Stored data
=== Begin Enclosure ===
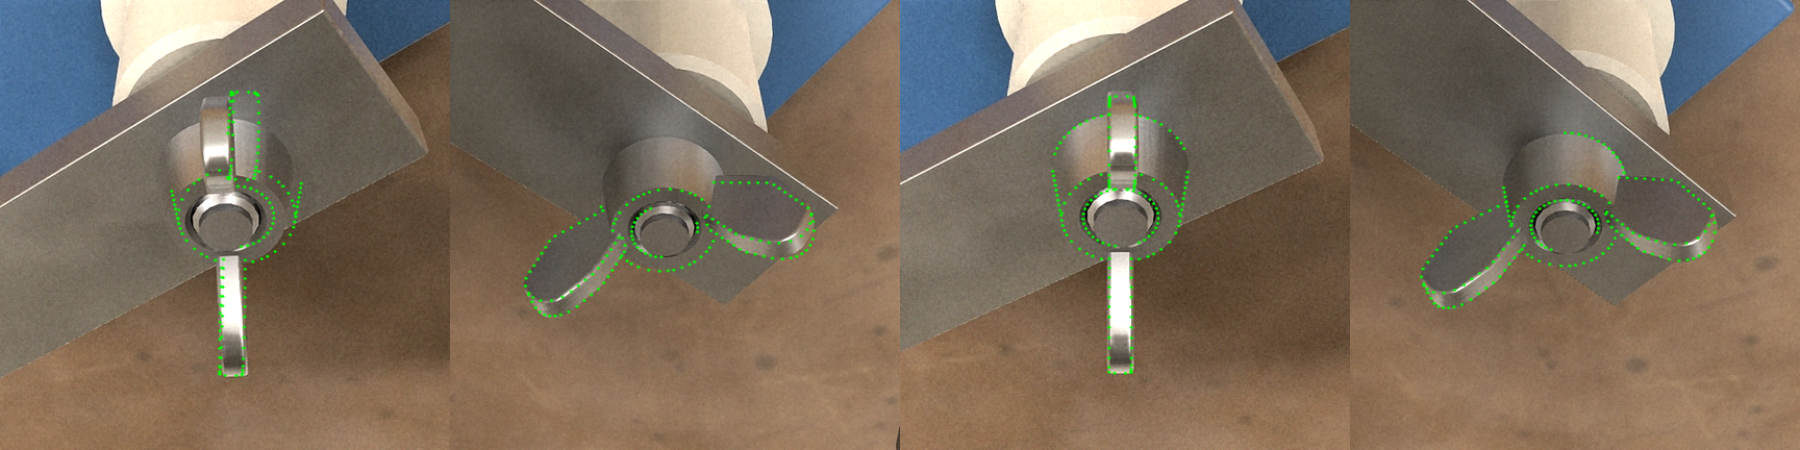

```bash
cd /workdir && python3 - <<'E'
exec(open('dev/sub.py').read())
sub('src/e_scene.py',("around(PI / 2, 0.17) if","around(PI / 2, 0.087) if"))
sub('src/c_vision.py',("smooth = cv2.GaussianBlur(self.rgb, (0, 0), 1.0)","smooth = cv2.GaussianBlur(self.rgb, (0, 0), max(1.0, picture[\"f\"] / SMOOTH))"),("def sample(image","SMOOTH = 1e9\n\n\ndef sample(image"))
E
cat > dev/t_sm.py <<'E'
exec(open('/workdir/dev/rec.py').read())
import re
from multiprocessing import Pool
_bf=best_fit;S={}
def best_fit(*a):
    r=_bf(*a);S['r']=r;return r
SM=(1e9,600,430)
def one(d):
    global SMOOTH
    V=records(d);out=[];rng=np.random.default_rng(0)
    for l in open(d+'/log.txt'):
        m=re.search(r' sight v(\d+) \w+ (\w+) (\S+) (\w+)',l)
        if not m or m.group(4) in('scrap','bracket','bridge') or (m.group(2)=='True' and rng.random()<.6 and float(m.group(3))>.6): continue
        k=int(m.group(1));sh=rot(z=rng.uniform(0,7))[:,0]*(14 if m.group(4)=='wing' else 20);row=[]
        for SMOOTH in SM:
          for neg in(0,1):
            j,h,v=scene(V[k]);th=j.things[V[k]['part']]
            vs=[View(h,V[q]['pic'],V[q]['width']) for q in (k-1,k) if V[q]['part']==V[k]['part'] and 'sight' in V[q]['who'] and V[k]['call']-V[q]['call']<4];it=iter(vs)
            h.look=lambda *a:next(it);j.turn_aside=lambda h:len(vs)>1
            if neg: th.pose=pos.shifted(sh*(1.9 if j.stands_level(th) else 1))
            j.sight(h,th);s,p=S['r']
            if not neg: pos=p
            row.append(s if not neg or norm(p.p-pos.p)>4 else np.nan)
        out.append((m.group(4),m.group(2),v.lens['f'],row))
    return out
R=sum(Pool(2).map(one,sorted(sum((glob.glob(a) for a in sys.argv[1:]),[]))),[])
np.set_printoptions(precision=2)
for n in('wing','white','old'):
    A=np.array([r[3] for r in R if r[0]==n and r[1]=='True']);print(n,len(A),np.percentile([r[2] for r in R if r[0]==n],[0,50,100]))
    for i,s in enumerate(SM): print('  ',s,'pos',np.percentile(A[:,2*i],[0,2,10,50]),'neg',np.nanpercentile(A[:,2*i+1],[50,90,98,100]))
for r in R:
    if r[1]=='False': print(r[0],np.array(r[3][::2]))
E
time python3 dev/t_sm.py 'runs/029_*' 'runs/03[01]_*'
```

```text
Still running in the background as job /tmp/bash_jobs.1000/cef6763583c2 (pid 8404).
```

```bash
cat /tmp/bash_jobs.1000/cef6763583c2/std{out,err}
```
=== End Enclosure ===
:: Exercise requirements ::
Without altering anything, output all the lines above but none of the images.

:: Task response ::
```bash
cd /workdir && python3 - <<'E'
exec(open('dev/sub.py').read())
sub('src/e_scene.py',("around(PI / 2, 0.17) if","around(PI / 2, 0.087) if"))
sub('src/c_vision.py',("smooth = cv2.GaussianBlur(self.rgb, (0, 0), 1.0)","smooth = cv2.GaussianBlur(self.rgb, (0, 0), max(1.0, picture[\"f\"] / SMOOTH))"),("def sample(image","SMOOTH = 1e9\n\n\ndef sample(image"))
E
cat > dev/t_sm.py <<'E'
exec(open('/workdir/dev/rec.py').read())
import re
from multiprocessing import Pool
_bf=best_fit;S={}
def best_fit(*a):
    r=_bf(*a);S['r']=r;return r
SM=(1e9,600,430)
def one(d):
    global SMOOTH
    V=records(d);out=[];rng=np.random.default_rng(0)
    for l in open(d+'/log.txt'):
        m=re.search(r' sight v(\d+) \w+ (\w+) (\S+) (\w+)',l)
        if not m or m.group(4) in('scrap','bracket','bridge') or (m.group(2)=='True' and rng.random()<.6 and float(m.group(3))>.6): continue
        k=int(m.group(1));sh=rot(z=rng.uniform(0,7))[:,0]*(14 if m.group(4)=='wing' else 20);row=[]
        for SMOOTH in SM:
          for neg in(0,1):
            j,h,v=scene(V[k]);th=j.things[V[k]['part']]
            vs=[View(h,V[q]['pic'],V[q]['width']) for q in (k-1,k) if V[q]['part']==V[k]['part'] and 'sight' in V[q]['who'] and V[k]['call']-V[q]['call']<4];it=iter(vs)
            h.look=lambda *a:next(it);j.turn_aside=lambda h:len(vs)>1
            if neg: th.pose=pos.shifted(sh*(1.9 if j.stands_level(th) else 1))
            j.sight(h,th);s,p=S['r']
            if not neg: pos=p
            row.append(s if not neg or norm(p.p-pos.p)>4 else np.nan)
        out.append((m.group(4),m.group(2),v.lens['f'],row))
    return out
R=sum(Pool(2).map(one,sorted(sum((glob.glob(a) for a in sys.argv[1:]),[]))),[])
np.set_printoptions(precision=2)
for n in('wing','white','old'):
    A=np.array([r[3] for r in R if r[0]==n and r[1]=='True']);print(n,len(A),np.percentile([r[2] for r in R if r[0]==n],[0,50,100]))
    for i,s in enumerate(SM): print('  ',s,'pos',np.percentile(A[:,2*i],[0,2,10,50]),'neg',np.nanpercentile(A[:,2*i+1],[50,90,98,100]))
for r in R:
    if r[1]=='False': print(r[0],np.array(r[3][::2]))
E
time python3 dev/t_sm.py 'runs/029_*' 'runs/03[01]_*'
```

```text
Still running in the background as job /tmp/bash_jobs.1000/cef6763583c2 (pid 8404).
```

```bash
cat /tmp/bash_jobs.1000/cef6763583c2/std{out,err}
```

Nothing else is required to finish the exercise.